Hace pocos días, mi amigo Álvaro me trajo un viejo librito que habían encontrado entre las pertenencias de su suegra, fallecida recientemente, y me comentó que Carmen, su mujer, deseaba que me quedara con él. Se trata de un ejemplar de Presencia a oscuras (1948-1950), poemario de Ernestina de Champourcin (Vitoria, 1905-Madrid, 1999) –el número LXXXVII de la colección Adonáis–, al que le faltan las tapas. A mi amigo, le sorprendió que conociera el texto y a su autora.

Me produjo una especial emoción este detalle inesperado. Se trata de un poemario que he leído y releído en las obras completas de la escritora vitoriana. Tenerlo en mis manos, en esa primera edición de 1952, era como retroceder en el tiempo…, para pensar en la generación del 27 a la que Ernestina perteneció, volver a hojear la breve biografía escrita por Beatriz Comella (Rialp, 2002), recordar la ocasión en que la conocí, en un acto en la Biblioteca Nacional, pocos años antes de su fallecimiento, a través de mi gran amigo y maestro Pedro Antonio Urbina, tan añorado también…

Lo bueno de la lectura es que nos permite mantener el diálogo con los vivos y con los difuntos. En el caso de Presencia a oscuras, este ha sido especialmente enriquecedor, sobre todo por el Via Crucis con que se cierra el poemario, texto con el que he meditado tantas veces sobre la Pasión de Jesucristo.

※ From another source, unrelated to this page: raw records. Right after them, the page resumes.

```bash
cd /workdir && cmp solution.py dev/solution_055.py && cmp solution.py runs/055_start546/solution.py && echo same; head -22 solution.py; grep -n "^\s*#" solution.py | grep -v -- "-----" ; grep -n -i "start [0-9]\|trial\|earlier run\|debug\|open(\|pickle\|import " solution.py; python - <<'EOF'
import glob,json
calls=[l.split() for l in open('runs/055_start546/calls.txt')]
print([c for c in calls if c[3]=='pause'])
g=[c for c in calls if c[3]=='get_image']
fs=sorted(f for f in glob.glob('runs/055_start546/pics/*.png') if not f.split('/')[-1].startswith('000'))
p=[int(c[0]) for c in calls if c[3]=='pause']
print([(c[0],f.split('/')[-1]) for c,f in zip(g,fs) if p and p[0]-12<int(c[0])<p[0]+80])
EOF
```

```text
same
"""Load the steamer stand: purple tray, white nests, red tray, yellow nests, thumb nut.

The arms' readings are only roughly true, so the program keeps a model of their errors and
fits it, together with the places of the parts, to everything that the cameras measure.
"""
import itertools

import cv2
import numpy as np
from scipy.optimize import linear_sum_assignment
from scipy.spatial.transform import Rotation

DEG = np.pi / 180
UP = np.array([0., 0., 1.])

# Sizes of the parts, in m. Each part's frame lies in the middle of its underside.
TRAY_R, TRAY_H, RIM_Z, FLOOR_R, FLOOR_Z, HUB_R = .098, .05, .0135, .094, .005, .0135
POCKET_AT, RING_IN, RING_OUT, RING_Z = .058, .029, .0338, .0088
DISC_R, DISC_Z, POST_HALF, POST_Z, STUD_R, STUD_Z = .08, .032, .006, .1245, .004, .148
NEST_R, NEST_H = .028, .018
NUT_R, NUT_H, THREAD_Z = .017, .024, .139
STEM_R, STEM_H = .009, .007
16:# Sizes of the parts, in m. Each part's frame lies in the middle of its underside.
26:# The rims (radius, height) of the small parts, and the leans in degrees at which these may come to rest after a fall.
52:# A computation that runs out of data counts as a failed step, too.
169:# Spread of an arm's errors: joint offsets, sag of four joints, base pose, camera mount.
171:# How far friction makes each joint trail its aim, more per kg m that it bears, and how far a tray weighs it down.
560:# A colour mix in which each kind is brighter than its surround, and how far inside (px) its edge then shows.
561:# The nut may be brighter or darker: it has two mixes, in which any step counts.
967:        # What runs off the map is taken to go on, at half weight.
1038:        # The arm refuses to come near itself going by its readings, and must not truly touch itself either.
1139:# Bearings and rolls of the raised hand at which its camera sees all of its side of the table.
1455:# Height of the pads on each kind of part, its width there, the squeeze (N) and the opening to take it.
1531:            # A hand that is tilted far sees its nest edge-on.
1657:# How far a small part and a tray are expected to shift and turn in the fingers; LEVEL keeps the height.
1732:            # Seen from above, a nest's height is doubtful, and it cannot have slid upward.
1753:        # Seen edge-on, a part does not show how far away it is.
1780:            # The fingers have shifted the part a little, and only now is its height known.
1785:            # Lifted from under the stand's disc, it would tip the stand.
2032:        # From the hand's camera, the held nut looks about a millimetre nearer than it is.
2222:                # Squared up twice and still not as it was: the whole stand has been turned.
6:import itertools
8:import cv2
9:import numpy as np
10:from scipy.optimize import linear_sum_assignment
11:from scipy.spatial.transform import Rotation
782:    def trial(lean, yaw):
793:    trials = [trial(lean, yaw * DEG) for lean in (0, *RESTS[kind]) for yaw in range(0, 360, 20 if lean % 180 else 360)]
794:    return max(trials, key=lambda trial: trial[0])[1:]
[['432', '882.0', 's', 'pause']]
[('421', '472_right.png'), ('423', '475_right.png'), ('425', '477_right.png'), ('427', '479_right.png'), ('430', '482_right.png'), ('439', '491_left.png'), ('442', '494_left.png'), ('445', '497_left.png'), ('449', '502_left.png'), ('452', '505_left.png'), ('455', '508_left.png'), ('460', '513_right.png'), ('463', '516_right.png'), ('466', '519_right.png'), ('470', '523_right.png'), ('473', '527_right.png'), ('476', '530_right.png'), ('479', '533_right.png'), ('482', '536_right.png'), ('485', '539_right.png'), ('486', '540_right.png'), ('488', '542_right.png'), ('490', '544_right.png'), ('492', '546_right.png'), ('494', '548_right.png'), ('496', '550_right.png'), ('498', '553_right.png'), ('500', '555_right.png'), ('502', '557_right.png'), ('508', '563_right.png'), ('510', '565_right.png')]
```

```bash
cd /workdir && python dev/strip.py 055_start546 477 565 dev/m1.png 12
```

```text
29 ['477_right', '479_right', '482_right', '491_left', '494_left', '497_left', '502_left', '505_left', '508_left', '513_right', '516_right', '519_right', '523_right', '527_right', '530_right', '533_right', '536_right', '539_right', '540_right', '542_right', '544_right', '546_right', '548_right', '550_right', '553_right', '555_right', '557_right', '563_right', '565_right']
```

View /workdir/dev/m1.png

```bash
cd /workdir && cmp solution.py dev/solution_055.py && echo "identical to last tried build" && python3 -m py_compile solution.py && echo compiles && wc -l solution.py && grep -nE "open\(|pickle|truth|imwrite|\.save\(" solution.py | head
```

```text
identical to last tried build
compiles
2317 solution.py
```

A la suegra de mi amigo, la había visto casualmente en una ocasión, hace varios años. Estaba con su hija en una residencia de ancianos a la que yo había acudido para visitar a un conocido ingresado temporalmente allí. Ahora ese pequeño libro me une también a ella, por la lectura y sus secuelas sin duda hermosas que nos habrá dejado a ambos y que se podrían resumir con la palabra gratitud.